Delrio a Collegno: "Oltre 123 milioni già stanziati per la metro della zona ovest. L'obiettivo: rendere metropolitane le città" (FOTO)

Bagno di folla per il Ministro. In arrivo altri 75 milioni per tram a Torino, e 3 miliardi e mezzo in Italia per la cura dei trasporti

Graziano Delrio arriva in anticipo, scherza sulla vecchiaia di Sergio Chiamparino perché ha confuso il luogo dell’incontro, racconta aneddoti divertenti con Infra.To, l’agenzia che si occupa della gestione dei lavori per la metropolitana di fronte a una sala piena all’inverosimile, tra cittadini, politici locali e regionali, deputati, curiosi.

Perché sulla presenza del Ministro stamattina a Collegno non c’è molto altro da aggiungere: la metro si farà, ora è solo questione di vedere apparire i primi cantieri. Quel che succederà dopo farà parte di una nuova parte di storia per la zona ovest: “Queste città erano conosciute per il loro polo manifatturiero. Ora con la copertura della metro per buona parte della città sfrutteremo l’arrivo dell’università e tanti altri cambiamenti – annuncia il sindaco Francesco Casciano, padrone di casa in sala consiliare – quattro fermate ma una svolta per le nostre città. A partire dalla prima nuova fermata, la Certosa: ricordiamoci di come sia adesso questa zona, con fabbriche e capannoni abbandonati. E proviamo a vederla dopo, solcando l’industria 4.0”.

Anche Grugliasco e Rivoli stanno depositando speranze con questa grande opera: presenti non a caso i sindaci per raccontarle. La scuola e la formazione per la prima, l’arte per la seconda.

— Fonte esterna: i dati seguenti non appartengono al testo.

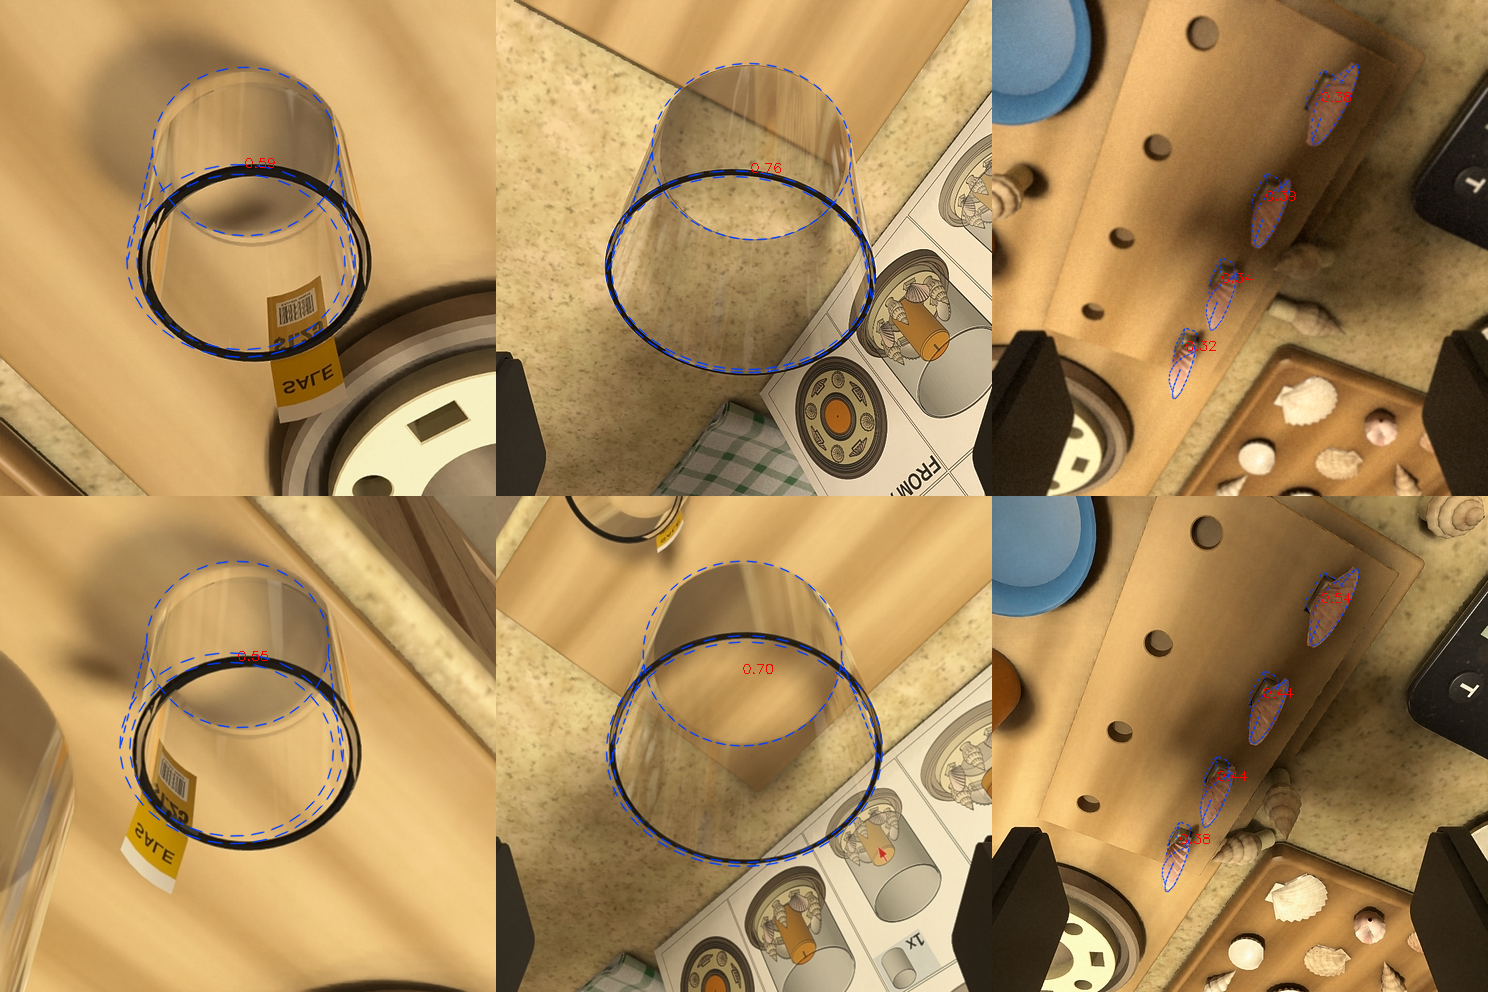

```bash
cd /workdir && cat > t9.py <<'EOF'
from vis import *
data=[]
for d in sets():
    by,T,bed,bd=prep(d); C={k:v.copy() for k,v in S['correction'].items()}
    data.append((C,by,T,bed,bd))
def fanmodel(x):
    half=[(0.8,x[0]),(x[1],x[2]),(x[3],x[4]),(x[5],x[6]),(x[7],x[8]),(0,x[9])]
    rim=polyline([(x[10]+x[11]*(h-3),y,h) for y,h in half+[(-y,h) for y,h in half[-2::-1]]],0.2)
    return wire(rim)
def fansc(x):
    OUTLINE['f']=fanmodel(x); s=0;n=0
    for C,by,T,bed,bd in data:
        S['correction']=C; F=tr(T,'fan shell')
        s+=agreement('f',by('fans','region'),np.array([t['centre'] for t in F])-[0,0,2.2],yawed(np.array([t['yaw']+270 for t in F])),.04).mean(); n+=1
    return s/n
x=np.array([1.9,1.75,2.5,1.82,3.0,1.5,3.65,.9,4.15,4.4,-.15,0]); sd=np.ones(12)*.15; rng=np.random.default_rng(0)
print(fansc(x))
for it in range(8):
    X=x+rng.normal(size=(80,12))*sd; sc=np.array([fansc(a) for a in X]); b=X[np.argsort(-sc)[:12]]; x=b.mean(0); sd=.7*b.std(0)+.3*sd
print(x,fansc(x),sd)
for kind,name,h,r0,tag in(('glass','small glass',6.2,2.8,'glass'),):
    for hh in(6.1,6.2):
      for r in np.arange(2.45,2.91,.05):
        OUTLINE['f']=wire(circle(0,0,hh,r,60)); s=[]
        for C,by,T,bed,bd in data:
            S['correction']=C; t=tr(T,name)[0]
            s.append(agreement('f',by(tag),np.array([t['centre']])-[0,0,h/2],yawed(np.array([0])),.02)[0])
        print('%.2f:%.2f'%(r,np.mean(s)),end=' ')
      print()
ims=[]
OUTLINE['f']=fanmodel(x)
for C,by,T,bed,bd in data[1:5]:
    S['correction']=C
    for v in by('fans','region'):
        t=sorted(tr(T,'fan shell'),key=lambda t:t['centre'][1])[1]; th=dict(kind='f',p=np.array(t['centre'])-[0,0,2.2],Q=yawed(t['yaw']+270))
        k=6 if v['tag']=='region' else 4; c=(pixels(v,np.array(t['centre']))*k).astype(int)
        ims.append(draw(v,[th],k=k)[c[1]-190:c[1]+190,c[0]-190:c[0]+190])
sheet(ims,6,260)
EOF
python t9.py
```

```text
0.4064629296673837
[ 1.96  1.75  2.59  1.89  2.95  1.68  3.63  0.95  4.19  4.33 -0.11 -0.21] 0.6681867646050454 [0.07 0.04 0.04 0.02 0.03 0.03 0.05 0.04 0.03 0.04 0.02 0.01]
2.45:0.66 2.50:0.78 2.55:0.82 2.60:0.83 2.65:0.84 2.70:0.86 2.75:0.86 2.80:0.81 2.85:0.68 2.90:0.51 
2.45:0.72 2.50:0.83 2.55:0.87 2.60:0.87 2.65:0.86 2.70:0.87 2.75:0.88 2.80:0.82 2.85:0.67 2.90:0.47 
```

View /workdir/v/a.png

“Spesso ci capita di andare in vacanza all’estero e di ritornare con gli occhi sognanti per l’avanguardia delle altre città – sottolinea il Ministro – ora stiamo per diventare come quelle grandi città. Occorre però armarsi di tolleranza per alcuni disagi che comunque ci saranno per i cantieri. Ma la città metropolitana sta per diventare veramente metropolitana. Sono già stati stanziati 123 milioni per l'intera opera. Riconoscere questa grande infrastruttura non vuol dire dimenticarne altre: la Torino-Lione andrà avanti. E ieri abbiamo approvato in consiglio dei ministri altri 3 miliardi e mezzo di euro per la cura del trasporto ferroviario”.

Una volta passata l’euforia a finanziamento approvato in città sta infatti crescendo l’ansia da cantiere e da parcheggi: “Non a caso abbiamo approvato in consiglio un osservatorio fatto da cittadini e amministratori – continua Casciano – e in città racconteremo passo passo cosa succederà nei prossimi mesi”.

Qualche curiosità nuova sulla metro: la stazione della fermata Certosa - proprio di fronte al manicomio - vedrà sulla facciata lo stesso stile del muro di fronte, mentre il tetto con pannelli fotovoltaici ricorderà quello delle fabbriche vicine. La fermata Cascine Vica vedrà invece la costruzione di un parcheggio vicino. E i lavori vengono ufficialmente confermati a partire dall’estate 2018 fino al 2022 per le prime due fermate, per le altre due dall’estate 2019.

“Anche se stiamo aspettando i tempi tecnici ma ci sono tutte le condizioni possibili per far partire una gara d’appalto dopo l’altra – commentano da Infra.To – e quindi far coincidere l’avvio dei lavori”.